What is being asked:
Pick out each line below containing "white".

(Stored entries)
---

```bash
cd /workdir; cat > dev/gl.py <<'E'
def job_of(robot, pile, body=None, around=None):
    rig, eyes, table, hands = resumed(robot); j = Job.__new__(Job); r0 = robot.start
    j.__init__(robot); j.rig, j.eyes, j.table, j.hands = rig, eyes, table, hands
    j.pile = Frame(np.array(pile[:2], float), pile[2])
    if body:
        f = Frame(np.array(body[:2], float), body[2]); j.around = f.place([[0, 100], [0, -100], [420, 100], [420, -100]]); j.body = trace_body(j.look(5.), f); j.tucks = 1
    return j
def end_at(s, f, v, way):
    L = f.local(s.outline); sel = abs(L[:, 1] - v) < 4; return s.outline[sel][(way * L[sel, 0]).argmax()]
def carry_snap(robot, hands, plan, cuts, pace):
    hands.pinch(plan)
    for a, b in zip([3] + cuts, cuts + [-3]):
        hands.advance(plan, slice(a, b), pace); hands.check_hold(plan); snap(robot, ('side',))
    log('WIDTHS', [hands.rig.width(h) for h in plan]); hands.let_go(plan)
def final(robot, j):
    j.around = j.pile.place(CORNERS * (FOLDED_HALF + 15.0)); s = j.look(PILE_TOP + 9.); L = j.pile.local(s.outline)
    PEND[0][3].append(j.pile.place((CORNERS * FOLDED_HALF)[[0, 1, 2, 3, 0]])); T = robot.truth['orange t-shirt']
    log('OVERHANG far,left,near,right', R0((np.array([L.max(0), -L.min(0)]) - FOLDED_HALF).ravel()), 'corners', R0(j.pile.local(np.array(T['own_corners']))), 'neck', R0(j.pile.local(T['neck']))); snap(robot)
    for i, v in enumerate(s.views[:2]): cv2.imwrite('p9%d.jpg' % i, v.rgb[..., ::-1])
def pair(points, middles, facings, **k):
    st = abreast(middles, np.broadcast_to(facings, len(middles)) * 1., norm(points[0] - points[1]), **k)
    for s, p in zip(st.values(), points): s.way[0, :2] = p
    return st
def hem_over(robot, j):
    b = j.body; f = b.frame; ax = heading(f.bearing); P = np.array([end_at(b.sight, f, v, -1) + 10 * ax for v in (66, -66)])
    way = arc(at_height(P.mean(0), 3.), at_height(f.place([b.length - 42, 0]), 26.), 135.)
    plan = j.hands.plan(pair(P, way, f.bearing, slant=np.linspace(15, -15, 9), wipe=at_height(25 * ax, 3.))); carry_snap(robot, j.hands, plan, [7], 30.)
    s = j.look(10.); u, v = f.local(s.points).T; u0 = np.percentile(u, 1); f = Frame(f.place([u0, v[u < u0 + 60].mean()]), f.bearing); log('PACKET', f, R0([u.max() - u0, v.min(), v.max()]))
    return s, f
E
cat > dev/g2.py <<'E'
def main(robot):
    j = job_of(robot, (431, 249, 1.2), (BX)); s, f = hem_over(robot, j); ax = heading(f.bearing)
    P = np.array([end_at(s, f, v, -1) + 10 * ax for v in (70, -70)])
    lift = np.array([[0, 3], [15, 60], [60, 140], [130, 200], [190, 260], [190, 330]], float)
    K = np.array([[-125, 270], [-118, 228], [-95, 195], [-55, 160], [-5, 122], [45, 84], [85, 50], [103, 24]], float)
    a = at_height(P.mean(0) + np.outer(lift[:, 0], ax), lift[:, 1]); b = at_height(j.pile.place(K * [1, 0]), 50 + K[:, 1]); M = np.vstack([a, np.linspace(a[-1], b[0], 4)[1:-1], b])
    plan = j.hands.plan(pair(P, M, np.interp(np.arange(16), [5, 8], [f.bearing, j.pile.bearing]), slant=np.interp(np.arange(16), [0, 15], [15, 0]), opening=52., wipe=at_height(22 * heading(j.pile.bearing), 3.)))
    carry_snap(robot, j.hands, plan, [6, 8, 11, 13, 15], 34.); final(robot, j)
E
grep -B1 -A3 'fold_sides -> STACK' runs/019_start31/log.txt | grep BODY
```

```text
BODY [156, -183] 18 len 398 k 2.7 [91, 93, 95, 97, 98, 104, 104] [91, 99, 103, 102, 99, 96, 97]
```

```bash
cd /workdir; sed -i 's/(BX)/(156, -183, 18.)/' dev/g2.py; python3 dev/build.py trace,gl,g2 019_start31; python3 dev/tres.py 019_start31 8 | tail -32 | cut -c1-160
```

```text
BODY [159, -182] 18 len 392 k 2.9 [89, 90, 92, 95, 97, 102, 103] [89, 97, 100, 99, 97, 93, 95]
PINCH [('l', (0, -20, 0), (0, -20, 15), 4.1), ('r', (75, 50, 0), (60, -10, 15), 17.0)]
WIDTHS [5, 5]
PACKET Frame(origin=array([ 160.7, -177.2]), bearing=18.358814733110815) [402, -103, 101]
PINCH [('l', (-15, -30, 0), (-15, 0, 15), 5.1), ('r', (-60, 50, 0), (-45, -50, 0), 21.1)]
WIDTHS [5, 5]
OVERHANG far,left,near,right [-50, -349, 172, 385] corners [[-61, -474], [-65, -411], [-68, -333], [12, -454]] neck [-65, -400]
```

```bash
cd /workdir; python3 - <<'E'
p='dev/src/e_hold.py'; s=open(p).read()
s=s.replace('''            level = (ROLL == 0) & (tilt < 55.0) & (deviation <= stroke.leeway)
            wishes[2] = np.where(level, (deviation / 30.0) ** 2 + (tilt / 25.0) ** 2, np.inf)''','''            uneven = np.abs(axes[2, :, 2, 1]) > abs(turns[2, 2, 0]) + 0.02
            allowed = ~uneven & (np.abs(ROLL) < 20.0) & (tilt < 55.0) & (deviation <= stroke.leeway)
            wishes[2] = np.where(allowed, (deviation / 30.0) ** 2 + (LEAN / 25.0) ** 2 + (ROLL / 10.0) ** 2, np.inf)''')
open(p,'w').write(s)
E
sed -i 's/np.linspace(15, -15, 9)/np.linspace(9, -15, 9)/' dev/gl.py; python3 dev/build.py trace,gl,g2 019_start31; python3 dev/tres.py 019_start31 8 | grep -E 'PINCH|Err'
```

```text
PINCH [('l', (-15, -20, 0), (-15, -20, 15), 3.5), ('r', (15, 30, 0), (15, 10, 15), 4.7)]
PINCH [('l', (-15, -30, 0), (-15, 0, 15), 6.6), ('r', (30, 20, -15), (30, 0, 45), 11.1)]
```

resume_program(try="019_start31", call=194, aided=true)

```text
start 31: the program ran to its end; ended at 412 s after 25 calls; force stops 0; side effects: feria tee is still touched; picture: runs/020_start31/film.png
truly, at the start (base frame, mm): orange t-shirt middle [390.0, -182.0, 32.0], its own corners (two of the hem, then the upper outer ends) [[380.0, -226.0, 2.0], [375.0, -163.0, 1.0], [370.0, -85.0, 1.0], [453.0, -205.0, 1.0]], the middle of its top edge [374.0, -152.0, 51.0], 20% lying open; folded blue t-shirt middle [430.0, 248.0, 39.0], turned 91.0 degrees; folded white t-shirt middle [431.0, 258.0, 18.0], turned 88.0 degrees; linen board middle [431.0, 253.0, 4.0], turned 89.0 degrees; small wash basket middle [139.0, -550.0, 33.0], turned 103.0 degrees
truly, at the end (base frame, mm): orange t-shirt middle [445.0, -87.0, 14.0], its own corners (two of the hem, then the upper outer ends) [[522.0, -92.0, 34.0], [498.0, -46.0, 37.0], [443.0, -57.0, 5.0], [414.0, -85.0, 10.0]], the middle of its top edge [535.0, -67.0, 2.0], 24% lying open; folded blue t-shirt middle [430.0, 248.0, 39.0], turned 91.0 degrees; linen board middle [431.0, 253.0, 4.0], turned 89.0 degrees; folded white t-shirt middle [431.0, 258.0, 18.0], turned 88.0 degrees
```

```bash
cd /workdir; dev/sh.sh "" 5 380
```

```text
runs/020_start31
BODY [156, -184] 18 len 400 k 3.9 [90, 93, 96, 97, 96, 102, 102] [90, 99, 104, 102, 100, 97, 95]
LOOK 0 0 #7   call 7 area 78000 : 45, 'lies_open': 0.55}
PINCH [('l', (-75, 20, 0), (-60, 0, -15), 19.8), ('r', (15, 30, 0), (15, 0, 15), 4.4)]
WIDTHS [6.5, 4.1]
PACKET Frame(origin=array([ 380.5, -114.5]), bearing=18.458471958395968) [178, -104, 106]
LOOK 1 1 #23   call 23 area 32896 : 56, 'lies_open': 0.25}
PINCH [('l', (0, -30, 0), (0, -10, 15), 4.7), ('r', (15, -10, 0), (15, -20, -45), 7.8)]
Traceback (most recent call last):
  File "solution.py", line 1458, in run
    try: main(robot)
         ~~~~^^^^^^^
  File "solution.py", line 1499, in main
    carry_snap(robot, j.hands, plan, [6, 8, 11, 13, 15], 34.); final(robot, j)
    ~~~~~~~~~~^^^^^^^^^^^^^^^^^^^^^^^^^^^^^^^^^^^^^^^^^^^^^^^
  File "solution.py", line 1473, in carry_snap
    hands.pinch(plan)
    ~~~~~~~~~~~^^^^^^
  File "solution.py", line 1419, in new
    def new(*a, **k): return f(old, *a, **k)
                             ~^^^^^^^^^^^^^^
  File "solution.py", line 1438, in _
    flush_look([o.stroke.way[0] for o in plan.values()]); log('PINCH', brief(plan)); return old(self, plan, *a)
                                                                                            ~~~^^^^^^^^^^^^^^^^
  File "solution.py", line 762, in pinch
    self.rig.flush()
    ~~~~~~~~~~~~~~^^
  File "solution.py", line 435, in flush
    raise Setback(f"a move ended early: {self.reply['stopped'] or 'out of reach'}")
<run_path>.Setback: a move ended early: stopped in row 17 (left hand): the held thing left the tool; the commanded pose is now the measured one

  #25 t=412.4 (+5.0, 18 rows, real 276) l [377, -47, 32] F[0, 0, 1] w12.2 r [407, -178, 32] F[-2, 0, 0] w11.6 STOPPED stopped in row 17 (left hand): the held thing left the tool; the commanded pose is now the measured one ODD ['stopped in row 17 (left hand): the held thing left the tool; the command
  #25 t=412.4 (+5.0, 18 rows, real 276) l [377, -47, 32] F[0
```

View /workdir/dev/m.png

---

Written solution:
truly, at the start (base frame, mm): orange t-shirt middle [390.0, -182.0, 32.0], its own corners (two of the hem, then the upper outer ends) [[380.0, -226.0, 2.0], [375.0, -163.0, 1.0], [370.0, -85.0, 1.0], [453.0, -205.0, 1.0]], the middle of its top edge [374.0, -152.0, 51.0], 20% lying open; folded blue t-shirt middle [430.0, 248.0, 39.0], turned 91.0 degrees; folded white t-shirt middle [431.0, 258.0, 18.0], turned 88.0 degrees; linen board middle [431.0, 253.0, 4.0], turned 89.0 degrees; small wash basket middle [139.0, -550.0, 33.0], turned 103.0 degrees
truly, at the end (base frame, mm): orange t-shirt middle [445.0, -87.0, 14.0], its own corners (two of the hem, then the upper outer ends) [[522.0, -92.0, 34.0], [498.0, -46.0, 37.0], [443.0, -57.0, 5.0], [414.0, -85.0, 10.0]], the middle of its top edge [535.0, -67.0, 2.0], 24% lying open; folded blue t-shirt middle [430.0, 248.0, 39.0], turned 91.0 degrees; linen board middle [431.0, 253.0, 4.0], turned 89.0 degrees; folded white t-shirt middle [431.0, 258.0, 18.0], turned 88.0 degrees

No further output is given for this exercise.